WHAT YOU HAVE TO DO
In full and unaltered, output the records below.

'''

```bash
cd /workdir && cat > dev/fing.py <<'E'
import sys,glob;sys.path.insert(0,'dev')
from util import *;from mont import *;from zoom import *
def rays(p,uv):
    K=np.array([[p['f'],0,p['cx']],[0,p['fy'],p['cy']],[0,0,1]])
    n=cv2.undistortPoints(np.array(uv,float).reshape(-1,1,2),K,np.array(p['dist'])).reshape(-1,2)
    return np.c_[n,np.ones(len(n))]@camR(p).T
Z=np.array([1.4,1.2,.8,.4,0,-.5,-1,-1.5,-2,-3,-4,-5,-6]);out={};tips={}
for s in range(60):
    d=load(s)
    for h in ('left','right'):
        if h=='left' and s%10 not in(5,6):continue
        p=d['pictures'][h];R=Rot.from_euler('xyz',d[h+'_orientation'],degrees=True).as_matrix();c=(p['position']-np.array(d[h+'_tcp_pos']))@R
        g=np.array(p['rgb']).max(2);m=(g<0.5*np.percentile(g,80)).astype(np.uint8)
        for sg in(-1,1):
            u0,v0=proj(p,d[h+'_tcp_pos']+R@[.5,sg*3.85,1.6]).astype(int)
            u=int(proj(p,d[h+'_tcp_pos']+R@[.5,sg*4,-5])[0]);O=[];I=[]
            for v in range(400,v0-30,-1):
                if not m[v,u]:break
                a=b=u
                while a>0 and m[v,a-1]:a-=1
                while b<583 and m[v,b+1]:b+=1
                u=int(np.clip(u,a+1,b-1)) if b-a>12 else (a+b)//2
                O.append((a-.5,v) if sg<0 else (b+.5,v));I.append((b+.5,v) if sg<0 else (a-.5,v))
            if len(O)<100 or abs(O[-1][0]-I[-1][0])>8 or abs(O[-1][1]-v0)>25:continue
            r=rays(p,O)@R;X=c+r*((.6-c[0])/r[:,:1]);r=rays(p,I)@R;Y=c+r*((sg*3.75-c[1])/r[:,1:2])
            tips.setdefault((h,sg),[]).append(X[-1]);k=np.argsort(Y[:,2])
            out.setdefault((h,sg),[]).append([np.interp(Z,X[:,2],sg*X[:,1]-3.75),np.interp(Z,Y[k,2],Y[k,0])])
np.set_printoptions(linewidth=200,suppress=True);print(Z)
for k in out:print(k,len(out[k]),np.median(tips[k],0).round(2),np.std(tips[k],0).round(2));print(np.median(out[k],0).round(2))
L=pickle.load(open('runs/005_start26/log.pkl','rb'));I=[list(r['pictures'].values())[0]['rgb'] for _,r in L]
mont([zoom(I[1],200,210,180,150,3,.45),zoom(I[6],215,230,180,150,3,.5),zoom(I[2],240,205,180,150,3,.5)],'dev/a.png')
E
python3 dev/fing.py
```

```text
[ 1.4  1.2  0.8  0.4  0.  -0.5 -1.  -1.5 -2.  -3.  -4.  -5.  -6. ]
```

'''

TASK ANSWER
```bash
cd /workdir && cat > dev/fing.py <<'E'
import sys,glob;sys.path.insert(0,'dev')
from util import *;from mont import *;from zoom import *
def rays(p,uv):
    K=np.array([[p['f'],0,p['cx']],[0,p['fy'],p['cy']],[0,0,1]])
    n=cv2.undistortPoints(np.array(uv,float).reshape(-1,1,2),K,np.array(p['dist'])).reshape(-1,2)
    return np.c_[n,np.ones(len(n))]@camR(p).T
Z=np.array([1.4,1.2,.8,.4,0,-.5,-1,-1.5,-2,-3,-4,-5,-6]);out={};tips={}
for s in range(60):
    d=load(s)
    for h in ('left','right'):
        if h=='left' and s%10 not in(5,6):continue
        p=d['pictures'][h];R=Rot.from_euler('xyz',d[h+'_orientation'],degrees=True).as_matrix();c=(p['position']-np.array(d[h+'_tcp_pos']))@R
        g=np.array(p['rgb']).max(2);m=(g<0.5*np.percentile(g,80)).astype(np.uint8)
        for sg in(-1,1):
            u0,v0=proj(p,d[h+'_tcp_pos']+R@[.5,sg*3.85,1.6]).astype(int)
            u=int(proj(p,d[h+'_tcp_pos']+R@[.5,sg*4,-5])[0]);O=[];I=[]
            for v in range(400,v0-30,-1):
                if not m[v,u]:break
                a=b=u
                while a>0 and m[v,a-1]:a-=1
                while b<583 and m[v,b+1]:b+=1
                u=int(np.clip(u,a+1,b-1)) if b-a>12 else (a+b)//2
                O.append((a-.5,v) if sg<0 else (b+.5,v));I.append((b+.5,v) if sg<0 else (a-.5,v))
            if len(O)<100 or abs(O[-1][0]-I[-1][0])>8 or abs(O[-1][1]-v0)>25:continue
            r=rays(p,O)@R;X=c+r*((.6-c[0])/r[:,:1]);r=rays(p,I)@R;Y=c+r*((sg*3.75-c[1])/r[:,1:2])
            tips.setdefault((h,sg),[]).append(X[-1]);k=np.argsort(Y[:,2])
            out.setdefault((h,sg),[]).append([np.interp(Z,X[:,2],sg*X[:,1]-3.75),np.interp(Z,Y[k,2],Y[k,0])])
np.set_printoptions(linewidth=200,suppress=True);print(Z)
for k in out:print(k,len(out[k]),np.median(tips[k],0).round(2),np.std(tips[k],0).round(2));print(np.median(out[k],0).round(2))
L=pickle.load(open('runs/005_start26/log.pkl','rb'));I=[list(r['pictures'].values())[0]['rgb'] for _,r in L]
mont([zoom(I[1],200,210,180,150,3,.45),zoom(I[6],215,230,180,150,3,.5),zoom(I[2],240,205,180,150,3,.5)],'dev/a.png')
E
python3 dev/fing.py
```

```text
[ 1.4  1.2  0.8  0.4  0.  -0.5 -1.  -1.5 -2.  -3.  -4.  -5.  -6. ]
```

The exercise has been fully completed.